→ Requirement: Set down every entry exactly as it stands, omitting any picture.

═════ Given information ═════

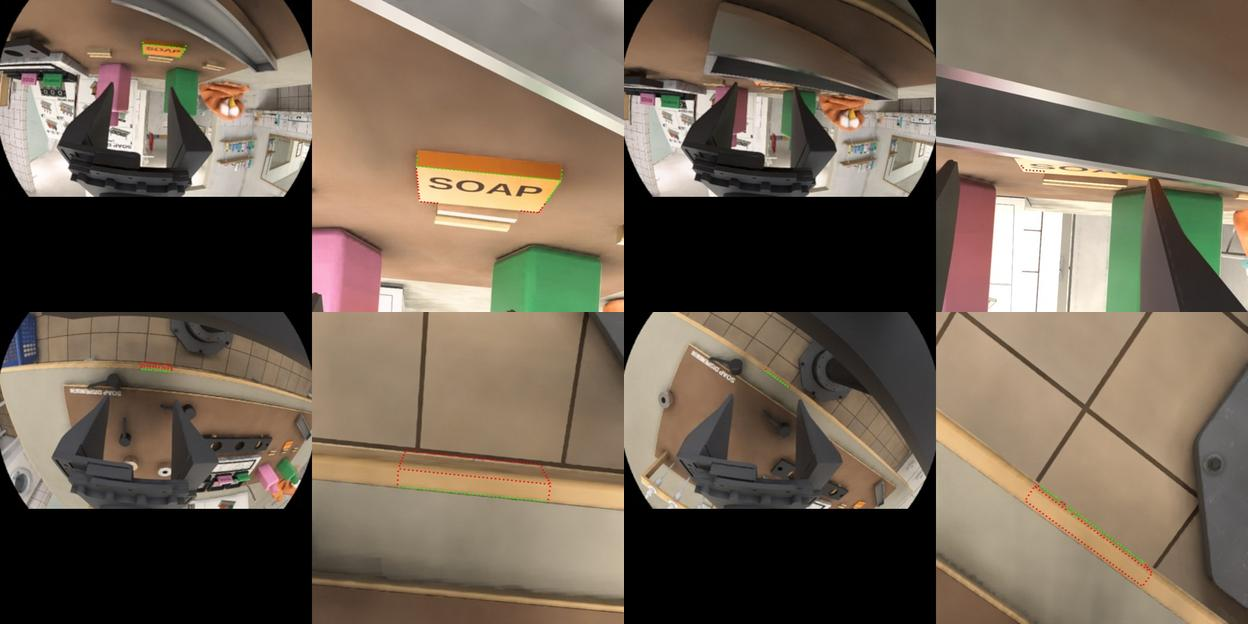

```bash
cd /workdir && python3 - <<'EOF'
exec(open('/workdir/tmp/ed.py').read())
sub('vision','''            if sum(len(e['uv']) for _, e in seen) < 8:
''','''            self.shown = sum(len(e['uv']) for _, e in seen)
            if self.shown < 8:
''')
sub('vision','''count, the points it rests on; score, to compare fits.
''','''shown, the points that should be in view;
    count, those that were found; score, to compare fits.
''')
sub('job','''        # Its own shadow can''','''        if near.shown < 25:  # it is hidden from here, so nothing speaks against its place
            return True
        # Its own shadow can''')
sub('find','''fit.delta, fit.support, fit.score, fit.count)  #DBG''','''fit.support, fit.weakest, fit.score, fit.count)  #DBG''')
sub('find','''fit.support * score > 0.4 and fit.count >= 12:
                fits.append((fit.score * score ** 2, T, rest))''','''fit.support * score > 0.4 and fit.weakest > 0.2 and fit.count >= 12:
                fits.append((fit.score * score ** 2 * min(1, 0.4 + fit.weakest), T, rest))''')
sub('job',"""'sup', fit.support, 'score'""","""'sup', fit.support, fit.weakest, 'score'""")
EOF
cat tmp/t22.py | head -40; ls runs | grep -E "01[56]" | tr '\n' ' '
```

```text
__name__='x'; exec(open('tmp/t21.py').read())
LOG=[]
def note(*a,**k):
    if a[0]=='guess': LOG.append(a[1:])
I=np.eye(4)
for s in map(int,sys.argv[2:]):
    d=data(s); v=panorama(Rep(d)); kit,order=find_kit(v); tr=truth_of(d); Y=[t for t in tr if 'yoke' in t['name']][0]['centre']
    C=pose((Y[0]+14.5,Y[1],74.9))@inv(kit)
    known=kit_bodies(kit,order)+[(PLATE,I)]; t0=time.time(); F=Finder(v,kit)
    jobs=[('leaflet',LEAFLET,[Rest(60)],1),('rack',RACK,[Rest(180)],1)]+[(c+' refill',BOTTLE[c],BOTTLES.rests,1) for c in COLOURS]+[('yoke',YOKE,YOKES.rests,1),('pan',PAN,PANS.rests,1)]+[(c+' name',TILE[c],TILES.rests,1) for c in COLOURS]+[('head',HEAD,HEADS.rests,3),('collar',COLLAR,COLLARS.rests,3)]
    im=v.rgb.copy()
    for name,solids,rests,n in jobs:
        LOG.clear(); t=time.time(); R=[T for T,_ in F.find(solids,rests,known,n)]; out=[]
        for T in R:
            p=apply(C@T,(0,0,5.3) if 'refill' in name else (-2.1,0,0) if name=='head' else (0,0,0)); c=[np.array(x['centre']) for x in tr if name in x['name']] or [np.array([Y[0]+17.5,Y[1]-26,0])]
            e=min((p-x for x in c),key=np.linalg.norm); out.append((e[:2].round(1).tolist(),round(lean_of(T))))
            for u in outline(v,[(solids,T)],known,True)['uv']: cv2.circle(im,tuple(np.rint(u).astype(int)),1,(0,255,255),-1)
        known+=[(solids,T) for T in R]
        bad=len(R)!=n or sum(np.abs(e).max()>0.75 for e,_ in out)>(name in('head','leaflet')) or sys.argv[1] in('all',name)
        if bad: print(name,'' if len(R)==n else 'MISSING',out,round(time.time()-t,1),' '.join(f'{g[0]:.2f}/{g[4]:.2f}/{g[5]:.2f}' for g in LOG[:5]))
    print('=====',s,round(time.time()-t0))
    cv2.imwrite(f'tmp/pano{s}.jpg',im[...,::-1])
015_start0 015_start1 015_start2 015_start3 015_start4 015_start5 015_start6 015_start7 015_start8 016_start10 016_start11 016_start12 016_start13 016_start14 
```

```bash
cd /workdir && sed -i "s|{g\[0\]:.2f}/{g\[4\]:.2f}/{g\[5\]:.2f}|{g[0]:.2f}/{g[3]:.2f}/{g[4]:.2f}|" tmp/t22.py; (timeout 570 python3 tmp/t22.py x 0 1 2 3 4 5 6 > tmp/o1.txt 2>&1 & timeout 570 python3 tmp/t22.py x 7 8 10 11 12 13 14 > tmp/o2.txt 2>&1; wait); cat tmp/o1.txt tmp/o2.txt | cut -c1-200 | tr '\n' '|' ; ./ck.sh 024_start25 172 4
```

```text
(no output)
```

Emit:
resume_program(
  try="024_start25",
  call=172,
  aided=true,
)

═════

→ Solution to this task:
```bash
cd /workdir && python3 - <<'EOF'
exec(open('/workdir/tmp/ed.py').read())
sub('vision','''            if sum(len(e['uv']) for _, e in seen) < 8:
''','''            self.shown = sum(len(e['uv']) for _, e in seen)
            if self.shown < 8:
''')
sub('vision','''count, the points it rests on; score, to compare fits.
''','''shown, the points that should be in view;
    count, those that were found; score, to compare fits.
''')
sub('job','''        # Its own shadow can''','''        if near.shown < 25:  # it is hidden from here, so nothing speaks against its place
            return True
        # Its own shadow can''')
sub('find','''fit.delta, fit.support, fit.score, fit.count)  #DBG''','''fit.support, fit.weakest, fit.score, fit.count)  #DBG''')
sub('find','''fit.support * score > 0.4 and fit.count >= 12:
                fits.append((fit.score * score ** 2, T, rest))''','''fit.support * score > 0.4 and fit.weakest > 0.2 and fit.count >= 12:
                fits.append((fit.score * score ** 2 * min(1, 0.4 + fit.weakest), T, rest))''')
sub('job',"""'sup', fit.support, 'score'""","""'sup', fit.support, fit.weakest, 'score'""")
EOF
cat tmp/t22.py | head -40; ls runs | grep -E "01[56]" | tr '\n' ' '
```

```text
__name__='x'; exec(open('tmp/t21.py').read())
LOG=[]
def note(*a,**k):
    if a[0]=='guess': LOG.append(a[1:])
I=np.eye(4)
for s in map(int,sys.argv[2:]):
    d=data(s); v=panorama(Rep(d)); kit,order=find_kit(v); tr=truth_of(d); Y=[t for t in tr if 'yoke' in t['name']][0]['centre']
    C=pose((Y[0]+14.5,Y[1],74.9))@inv(kit)
    known=kit_bodies(kit,order)+[(PLATE,I)]; t0=time.time(); F=Finder(v,kit)
    jobs=[('leaflet',LEAFLET,[Rest(60)],1),('rack',RACK,[Rest(180)],1)]+[(c+' refill',BOTTLE[c],BOTTLES.rests,1) for c in COLOURS]+[('yoke',YOKE,YOKES.rests,1),('pan',PAN,PANS.rests,1)]+[(c+' name',TILE[c],TILES.rests,1) for c in COLOURS]+[('head',HEAD,HEADS.rests,3),('collar',COLLAR,COLLARS.rests,3)]
    im=v.rgb.copy()
    for name,solids,rests,n in jobs:
        LOG.clear(); t=time.time(); R=[T for T,_ in F.find(solids,rests,known,n)]; out=[]
        for T in R:
            p=apply(C@T,(0,0,5.3) if 'refill' in name else (-2.1,0,0) if name=='head' else (0,0,0)); c=[np.array(x['centre']) for x in tr if name in x['name']] or [np.array([Y[0]+17.5,Y[1]-26,0])]
            e=min((p-x for x in c),key=np.linalg.norm); out.append((e[:2].round(1).tolist(),round(lean_of(T))))
            for u in outline(v,[(solids,T)],known,True)['uv']: cv2.circle(im,tuple(np.rint(u).astype(int)),1,(0,255,255),-1)
        known+=[(solids,T) for T in R]
        bad=len(R)!=n or sum(np.abs(e).max()>0.75 for e,_ in out)>(name in('head','leaflet')) or sys.argv[1] in('all',name)
        if bad: print(name,'' if len(R)==n else 'MISSING',out,round(time.time()-t,1),' '.join(f'{g[0]:.2f}/{g[4]:.2f}/{g[5]:.2f}' for g in LOG[:5]))
    print('=====',s,round(time.time()-t0))
    cv2.imwrite(f'tmp/pano{s}.jpg',im[...,::-1])
015_start0 015_start1 015_start2 015_start3 015_start4 015_start5 015_start6 015_start7 015_start8 016_start10 016_start11 016_start12 016_start13 016_start14 
```

```bash
cd /workdir && sed -i "s|{g\[0\]:.2f}/{g\[4\]:.2f}/{g\[5\]:.2f}|{g[0]:.2f}/{g[3]:.2f}/{g[4]:.2f}|" tmp/t22.py; (timeout 570 python3 tmp/t22.py x 0 1 2 3 4 5 6 > tmp/o1.txt 2>&1 & timeout 570 python3 tmp/t22.py x 7 8 10 11 12 13 14 > tmp/o2.txt 2>&1; wait); cat tmp/o1.txt tmp/o2.txt | cut -c1-200 | tr '\n' '|' ; ./ck.sh 024_start25 172 4
```

```text
(no output)
```

Emit:
resume_program(
  try="024_start25",
  call=172,
  aided=true,
)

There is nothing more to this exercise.